今日も、恵子さんに作ってもらったおかゆを食べて、お医者さんにもらった通りの薬を飲み、さて、又寝ようかなと水穂が考えていたところ、ふすまががらりと開いて、恵子さんが入ってくる。
「あ、ご飯食べたのね。どう?全部食べられた?」
「あ、はい。」
おかゆのお皿を恵子さんに差し出す。中身は空っぽになっていた。
「まあ、今日も完食?良かったわねえ。気分はどう?何か変わったことは?」
「特に変わりはありません。かったるさも頭痛も何もないですし。」
「そう!よかったわねえ。だいぶ食欲も出てきたし、手術する前と比べると、顔色も随分よくなったわよ。」
「そうですか。あんまり自分の顔なんて意識したことはありませんが。」
「いいえ、そうやって普通に言葉が交わせる事も、いい変化じゃない。前みたいに、一言一言話す度に、咳き込む事も全然ないでしょ。ほんとによかったじゃない。やっぱり餅は餅屋ねえ。手術して、本当に良かったわ。安心した。」
恵子さんは中年らしく、感慨深く言った。
「この調子なら、もうちょっとしたら外へ出ても良いって、青柳先生が言ってたわ。かといって、はじめは遠くには行かないで、少しずつ慣らしていってね。そのときは、焼肉屋の曾我さんも、協力してくれるって、言ってたわよ。」
「あ、そうですか。ジョチさんが、そんなこと言ってましたか。」
「ええ、はじめは音楽会とか、展示会とか、そういう体に負担がかからないところへ出ることからはじめて。行きたいところがあれば、車出しますからって、そう言ってた。」
「あ、ありがとうございます。本当に何から何までやってもらって。なんだか申し分けないくらいですね。あの方には。」
「そうね。手術の費用まで出してくれて、退院してもこうして声をかけてくれるんだから、ほんとにすごい人と、知り合ったのねえ。人脈の神様に感謝しなさいよ。」
「あ、はい。あれはあの時、病院で。偶然という物は恐ろしいといいますか。なんだかあの時は、杉ちゃんが強引に、、、。」
正直に言えば、水穂もよくわからないうちに知り合ってしまったのである。でも、杉ちゃんにしてみれば、そういうやり方で友達になってしまうのは当たり前であるから、それに便乗して、自分も助けてもらったとしかいいようがない。

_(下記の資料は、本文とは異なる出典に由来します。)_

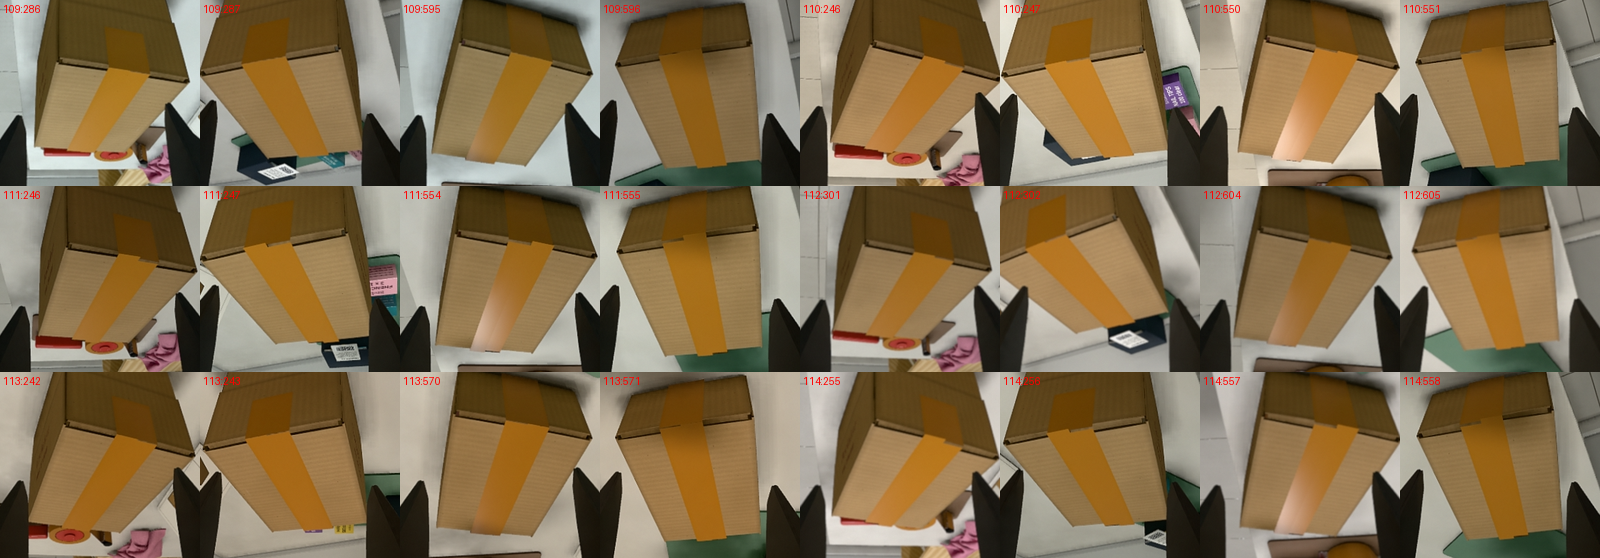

「まあね、杉ちゃんはそういう著名な人物と友達になるのは、もう、十八番なの、水穂ちゃんも知ってるでしょ。だから、それに便乗して、幸運を掴み取っちゃえば、それでいいのよ。」
「そうですけど、なんだか不自然な気がするんですよ。」
「不自然?水穂ちゃん、こうでもしないと、あなた、血まみれになって永久に帰ってこれなかったかもしれないのよ。もしかして、あの時もう二度と顔を見ることも叶わないんじゃないかって、おばさん、内申心配だったんだから。それを見事に解消して、帰って来てくれたんだから、もうちょっと、おばさんの気持ちも考えて頂戴。青柳先生だって、厳しいことばっかり言っているようだけど、本当は、嬉しくて仕方ないんじゃないかしら。ブッチャーだって、脈が弱くなった時は、気がおかしくなりかけたそうじゃない。それをみんな助けてくれたんだから、とにかく、曾我さんに感謝して。そして、こういう幸運をつかめて、それを与えてくれる、すごい金持ちもいるんだって、考えと体を治して、もう一回ちゃんと生きなおして。これで、体が回復すれば、また演奏ができるかもしれないじゃない。そうすれば、又、ゴドフスキーの達人として、音楽界に戻れるわ。そうでしょう?」
恵子さんは、女性特有の先走ってしまう感情に囚われてしまっているのだろうか、女性というか、素人のおばさんらしいことをいい始めた。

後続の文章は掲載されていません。